Нас привезли на японском грузовичке, в кузов которого мы побросали купленные еще в Иркутске многослойную фанеру, рейку, банки краски, шпатлевку, кусковую гашеную известь в целлофановых мешках и прочий материал, а также ручной столярный инструмент, нужный для работы. На фанере сверху друг на друге лежали, прикрученные проволокой к переднему борту, четыре остекленных оконных блока.
Водитель помог нам все это выгрузить, покурил и укатил уже через четверть часа. Мы остались одни.
– Ты здесь раньше бывал? – спросил я Григория.
– Я это место для съемок и предложил, – ответил он. – Посмотри, красота какая.
Он прав. Впрочем, любой уголок земли не лишен собственного очарования, надо только уметь его рассмотреть. Но это место все-таки было особенным.
Сразу от воды начинался неторопливый подъем, а за домом уже холмы плавно перетекали один в другой.
Снег зимой на Ольхоне лежит лишь в лесах на севере-востоке острова да в горных распадках, с равнин и холмов его сдувают никогда не прекращающиеся ветра с красивыми экзотическими именами. С юга – Култук, из Сарминского ущелья Малого моря – Сарма, с бурятского, восточного берега – Баргузин, вдоль всего моря с крайнего севера дует Ангара.
Вокруг красно-коричневая, местами желтоватая земля, покрытая сплошь подрагивающим сухостоем прошлогодней травы – ковыль да бледная степная полынь в основном. Кое-где на холмах одинокие деревья, часто реликтовая лиственница или раскидистая, издали похожая на лиственное дерево сосна.
Слева и справа в отдалении громоздились заснеженные невысокие скалы, а прямо впереди за широкой полосой байкальского льда просматривалась горная гряда противоположного, материкового берега Малого моря.
И все это под ослепительным солнцем в мутновато-синем, живом небе.
При видимой горной ограниченности пространства создавалось ощущение широты и беспредельности. Как это возможно на острове, одним только этим указывающем на границы сред, не знаю. Но – было.
– Давай-ка чаек вскипятим перед работой, – предложил Григорий Сергеев.

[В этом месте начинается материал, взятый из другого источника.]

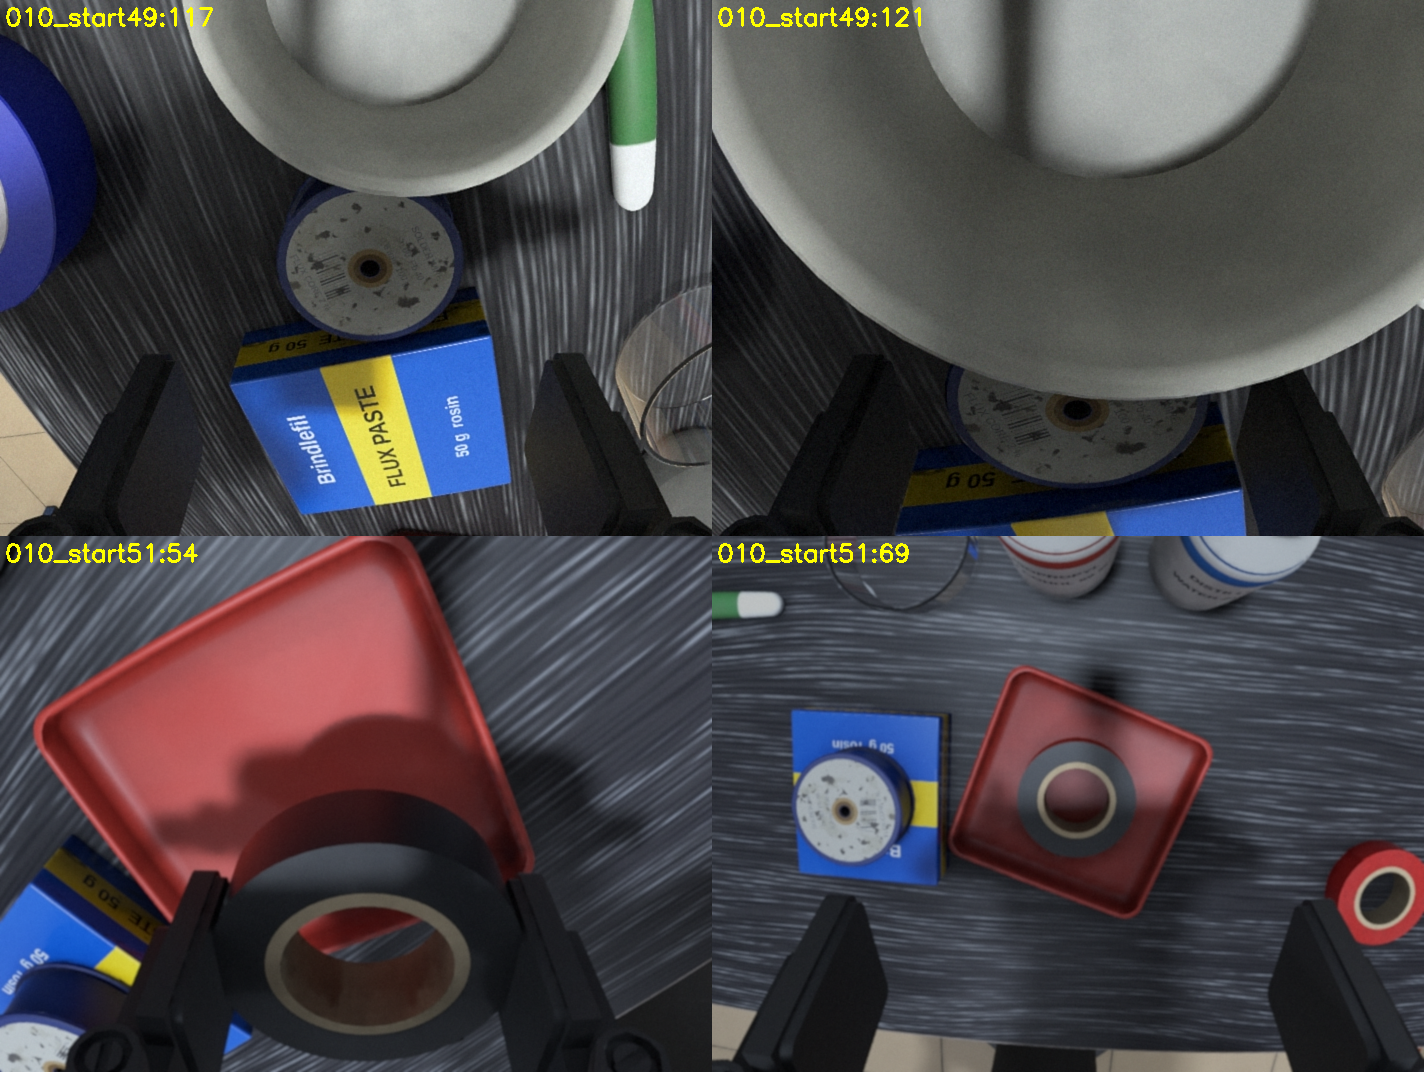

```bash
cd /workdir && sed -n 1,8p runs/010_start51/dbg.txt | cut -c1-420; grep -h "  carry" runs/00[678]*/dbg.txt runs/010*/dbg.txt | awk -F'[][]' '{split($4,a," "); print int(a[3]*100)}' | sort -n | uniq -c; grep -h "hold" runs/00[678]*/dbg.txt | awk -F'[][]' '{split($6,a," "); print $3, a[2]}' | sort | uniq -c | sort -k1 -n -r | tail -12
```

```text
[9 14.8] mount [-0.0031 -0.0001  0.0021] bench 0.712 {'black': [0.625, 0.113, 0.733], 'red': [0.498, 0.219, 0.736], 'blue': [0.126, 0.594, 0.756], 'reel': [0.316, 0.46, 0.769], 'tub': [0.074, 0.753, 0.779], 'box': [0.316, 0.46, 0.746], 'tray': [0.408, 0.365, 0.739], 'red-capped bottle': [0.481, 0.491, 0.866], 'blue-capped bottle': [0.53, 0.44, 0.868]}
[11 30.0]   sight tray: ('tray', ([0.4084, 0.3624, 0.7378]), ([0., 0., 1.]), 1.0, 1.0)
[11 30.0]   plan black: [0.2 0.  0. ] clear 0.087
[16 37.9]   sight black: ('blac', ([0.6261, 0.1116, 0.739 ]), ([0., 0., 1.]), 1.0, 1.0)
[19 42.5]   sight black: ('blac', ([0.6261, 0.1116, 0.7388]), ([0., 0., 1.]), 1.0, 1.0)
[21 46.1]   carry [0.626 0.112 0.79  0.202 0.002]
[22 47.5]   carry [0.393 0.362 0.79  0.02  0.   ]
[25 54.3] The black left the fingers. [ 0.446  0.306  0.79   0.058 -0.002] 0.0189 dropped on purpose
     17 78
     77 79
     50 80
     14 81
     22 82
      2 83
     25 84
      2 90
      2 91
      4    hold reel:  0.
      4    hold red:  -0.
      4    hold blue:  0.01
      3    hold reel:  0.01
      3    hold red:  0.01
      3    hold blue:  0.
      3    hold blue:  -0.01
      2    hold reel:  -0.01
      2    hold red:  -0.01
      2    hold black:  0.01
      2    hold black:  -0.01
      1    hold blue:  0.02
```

– Костер разводить? – спросил я.
– Зачем? Печка есть. Это же обычный жилой дом, – ответил Григорий и добавил, поднимаясь по ступеням крыльца: – Лет пятнадцать назад был.
Я прошел следом.
Печка точно была – русская, почти посредине единственной комнаты, чуть смещена влево. Но кирпичи расшатались, глина меж ними вывалилась, а под верхней чугунной плитой щели были местами аж в два пальца. Впрочем, все необходимые причиндалы присутствовали – заслонка и обе дверцы. Покуда печь хорошо не разгорится и не прогреется, дымить будет так, что угореть можно.
Два окна с переднего торца, выходящего на берег, четыре слева, два – с торца, где дверь, справа, где печь, – стена глухая. Окна зияли провалами рамы вместе с коробками разворовали.
На полу мусор, но, к счастью, без традиционных в заброшенных домах кучек высохших человеческих экскрементов. И на том спасибо.
У стены стояла фанерная тумбочка, которая, видимо, использовалась как стол. На ней – порожняя бутылка водки, импровизированная пепельница – баночка из-под кильки в томате с окурком «беломора» и объедки на газете, не поддающиеся идентификации.
Справа в дальнем углу – сколоченный из доски широкий настил в полметра высотой.
– Небогатая обстановка, – констатировал я, осмотревшись.
– Зато крыша над головой. – Григорий кивнул на дощатое сооружение. – Здесь рыбаки ночуют, когда омуль идет.
– Где рыбаки? Я слышал, их здесь весной на льду, как блох на собаке.
Григорий пожал плечами:
– Не было в этом году рыбы, нет и рыбаков.
– А куда девалась?
– По всему Байкалу не было. Может, омуль так на аномально теплую погоду среагировал, черт знает?
Он присел на корточки у печки, стал собирать разбросанную щепу. Рядом лежало несколько обрезков доски. Вот куда забор девается.
– Я за дровами.
Григорий не ответил – скрипел печными дверцами, проверял заслонку…
Сперва я собрал деревянный и бумажный мусор вокруг дома. Все равно художник-постановщик сказал, что территорию придется чистить, чтобы не попали в кадр XIX века, скажем, пустая пачка из-под «Примы» или пластиковая бутылка.
Завалив пол у ног Григория мусором для растопки, я пошел за нормальными дровами, а заодно и осмотреться.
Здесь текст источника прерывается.